Expects to reduce net NPA ratio to 3% by March 2020

Bank of Baroda
01-Nov-2018, 04:17
Bank of Baroda conducted an analyst meet on 31 October 2018 to discuss the financial results for the quarter ended September 2018 and prospects of the bank. PS Jayakumar, MD&CEO of the bank addressed the meet:

Highlights:

  • The bank has posted healthy core operating performance in the quarter ended September 2018. The net interest income of the bank has increased 21%, while the bank has posted 14% growth in the core fee income in Q2FY2019. The fee income of the bank is showing strong traction, while bank is strongly focusing on growing and broad basing fee income to offset the impact of volatility in treasury income.
  • The domestic loan growth was strong at 20% driven by retail loans growth of 33%. The share of retail loans has increased to 21% from 19% a year ago.
  • The bank has continued to maintain domestic CASA deposits ratio above 40% end September 2018.
  • The bank has improved margin to 2.61% in Q2FY2019 from 2.34% in Q2FY2018.
  • The bank has improved asset quality in Q2FY2019, while slippages of loans declined to seven quarter low level in Q2FY2019. The provision coverage ratio improved above 70% end September 2018.
  • The bank has exhibited decline in GNPA as well as NNPA ratio in Q2FY2019, despite the impact of Rs 534 crore on account of exchange translation.
  • The bank has exposure to Rs 21985 crore of loan under NCLT, with healthy provision coverage of 65.6% end September 2018. The recoveries in NCLT related exposure stood at Rs 1231 crore in Q2FY2019.
  • About 84% of the fresh slippages in Q2FY2019 came from watchlist of stressed accounts, which has declined to Rs 8500 crore end September 2018. The watch list also includes the part of stressed exposure to IL&FS group.
  • The bank aims to reduce net NPA ratio to 3% by March 2020.
  • The exposure to NBFC sector stand sat Rs 71961 crore end September 2018.
  • The bank has made provision of Rs 241 crore towards its part of exposure to IL&FS group, which is showing stress.
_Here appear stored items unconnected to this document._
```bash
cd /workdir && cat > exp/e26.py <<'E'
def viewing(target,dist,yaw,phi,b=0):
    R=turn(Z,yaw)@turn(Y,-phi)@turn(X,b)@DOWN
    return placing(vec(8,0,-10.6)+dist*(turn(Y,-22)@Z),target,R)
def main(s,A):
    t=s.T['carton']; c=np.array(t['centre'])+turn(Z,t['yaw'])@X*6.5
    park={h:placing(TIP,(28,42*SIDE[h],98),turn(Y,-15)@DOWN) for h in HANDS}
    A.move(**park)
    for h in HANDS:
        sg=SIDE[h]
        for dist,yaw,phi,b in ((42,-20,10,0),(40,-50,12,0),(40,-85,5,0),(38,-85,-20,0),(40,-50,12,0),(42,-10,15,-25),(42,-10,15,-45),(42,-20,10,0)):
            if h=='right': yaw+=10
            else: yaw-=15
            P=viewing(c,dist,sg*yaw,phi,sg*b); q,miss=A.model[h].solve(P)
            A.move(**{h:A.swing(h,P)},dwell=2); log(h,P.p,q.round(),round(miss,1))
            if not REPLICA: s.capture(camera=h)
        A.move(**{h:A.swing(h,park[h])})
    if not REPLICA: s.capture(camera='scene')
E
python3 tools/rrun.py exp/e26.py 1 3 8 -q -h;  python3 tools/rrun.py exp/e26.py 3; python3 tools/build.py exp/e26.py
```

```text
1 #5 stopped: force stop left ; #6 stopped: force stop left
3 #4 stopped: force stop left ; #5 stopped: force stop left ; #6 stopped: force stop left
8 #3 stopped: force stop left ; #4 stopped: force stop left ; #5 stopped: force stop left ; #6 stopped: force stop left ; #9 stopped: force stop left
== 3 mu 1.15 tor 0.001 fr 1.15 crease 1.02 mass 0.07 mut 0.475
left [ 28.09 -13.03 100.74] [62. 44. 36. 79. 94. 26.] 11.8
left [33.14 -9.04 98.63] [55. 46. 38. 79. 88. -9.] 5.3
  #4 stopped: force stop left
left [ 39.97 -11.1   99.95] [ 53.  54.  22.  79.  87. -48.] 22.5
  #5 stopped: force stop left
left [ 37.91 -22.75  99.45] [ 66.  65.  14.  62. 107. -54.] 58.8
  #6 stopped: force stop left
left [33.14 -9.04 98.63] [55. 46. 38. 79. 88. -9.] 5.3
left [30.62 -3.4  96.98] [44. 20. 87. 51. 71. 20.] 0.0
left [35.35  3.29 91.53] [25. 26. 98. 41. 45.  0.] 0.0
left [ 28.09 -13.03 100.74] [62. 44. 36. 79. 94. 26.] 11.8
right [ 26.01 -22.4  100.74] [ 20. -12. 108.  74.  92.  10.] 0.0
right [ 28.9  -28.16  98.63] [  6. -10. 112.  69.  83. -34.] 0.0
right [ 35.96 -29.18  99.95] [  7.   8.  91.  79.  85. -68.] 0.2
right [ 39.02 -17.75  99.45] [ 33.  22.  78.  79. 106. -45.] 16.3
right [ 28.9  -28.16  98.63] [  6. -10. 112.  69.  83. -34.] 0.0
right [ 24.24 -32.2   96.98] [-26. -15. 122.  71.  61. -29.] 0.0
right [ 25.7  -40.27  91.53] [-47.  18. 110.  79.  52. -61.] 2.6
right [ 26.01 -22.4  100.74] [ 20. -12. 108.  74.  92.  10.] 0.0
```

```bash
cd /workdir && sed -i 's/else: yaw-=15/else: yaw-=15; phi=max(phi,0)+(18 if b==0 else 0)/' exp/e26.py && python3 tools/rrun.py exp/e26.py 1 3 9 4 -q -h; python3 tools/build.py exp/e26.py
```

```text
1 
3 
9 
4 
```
As per the bank, of the total exposure about 18% is towards 4 road projects with COD accomplished, 22% to 3 renewal power projects with COD completed and performing well, 10% to 1 thermal power projects with second PPA signed, 17% to international business performing well. Further, the bank has exposure to 2 NBFCs amounting to 15% and has exposure to ITNL, where bank has taken provisions.
  • The securities receipt book of the bank stood at Rs 726 crore, while there is no addition it during last few years as bank focus on any asset sale for only cash basis.
  • The non-fund exposure to NPA account stands at Rs 2600 crore with provisions of Rs 850 crore.
  • With regard to merger with Dena and Vijaya Bank, the bank expects the effective date of merger to be 1 April 2019.